As he sat in his Kremlin office in autumn 1948, Joseph Stalin faced hard decisions about the dangers facing Soviet science. Spies threatened to steal state secrets. Agents of capitalist ideology promoted false research paradigms. With the stroke of a pen, Stalin dictated real Soviet science. He endorsed the bogus theory of “Lysenkoism” with its rejection of genetics. He oversaw the firing, arrests, and imprisonment of biologists. He next identified so-called materialist state physics that repudiated relativity theory—Albert Einstein was a Jewish theorist, after all. And Stalin shut down cybernetics, which waylaid the development of computers into the 1990s.
Under Hitler, too, the Nazi state imposed restrictions on science owing to prevailing racist, antisemitic ideas. What had once been the world’s greatest scientific establishment was destroyed by ideological interference even before its physical devastation in World War II. Nonpareil U.S. science arose in the postwar years on the foundations of scientific freedom and extensive funding.
Shockingly, U.S. President Donald Trump also pursues pseudoscience through false proclamations. He hopes, with the stroke of a pen, to abolish transgender people, vaccinations, and climate change. To manage research and development, Trump has turned science portfolios over to singularly unqualified ideological agents. And he has adopted authoritarian tactics to control science in two major ways.
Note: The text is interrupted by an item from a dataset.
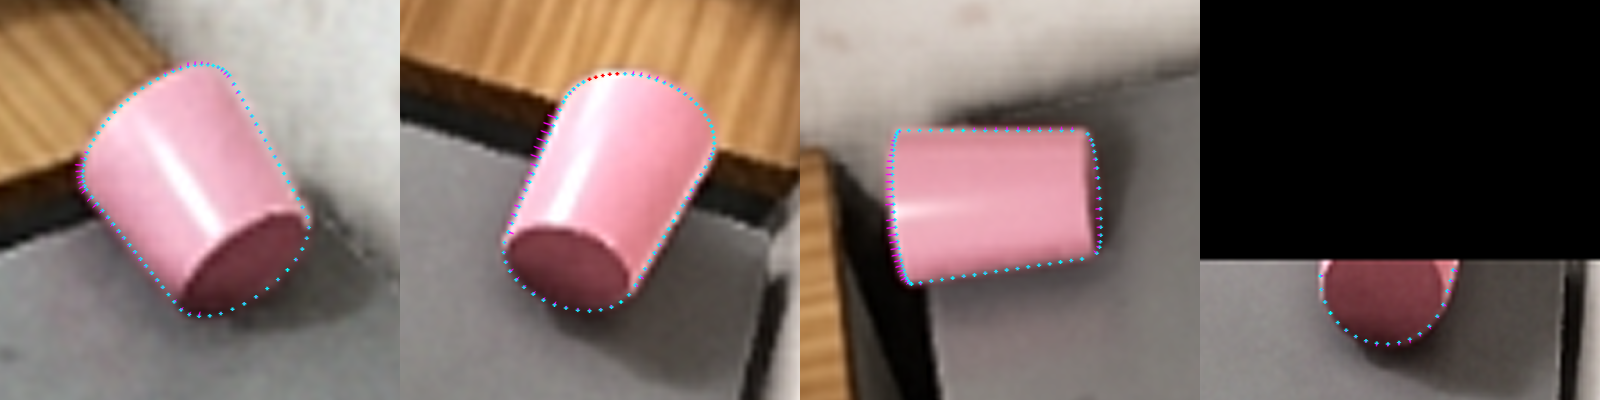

Trump once said he wanted the generals that Hitler had. He’s certainly working on getting the science that Hitler and Stalin had.
First, Trump has purged thousands of scientists. Firings have been promoted as a way to cut waste in the federal government, but reflect the desire of the White House to halt research that Trump and his minions reject ranging from sickle cell medicine to obstetrics and gynecology; from ecology to climate change; and from vaccinations to Alzheimer’s investigations. Trump, still bruised from his failed attempt to force Hurricane Dorian to follow the path of his Sharpie, not scientific forecasts, fired 880 National Oceanic and Atmospheric Administration scientists.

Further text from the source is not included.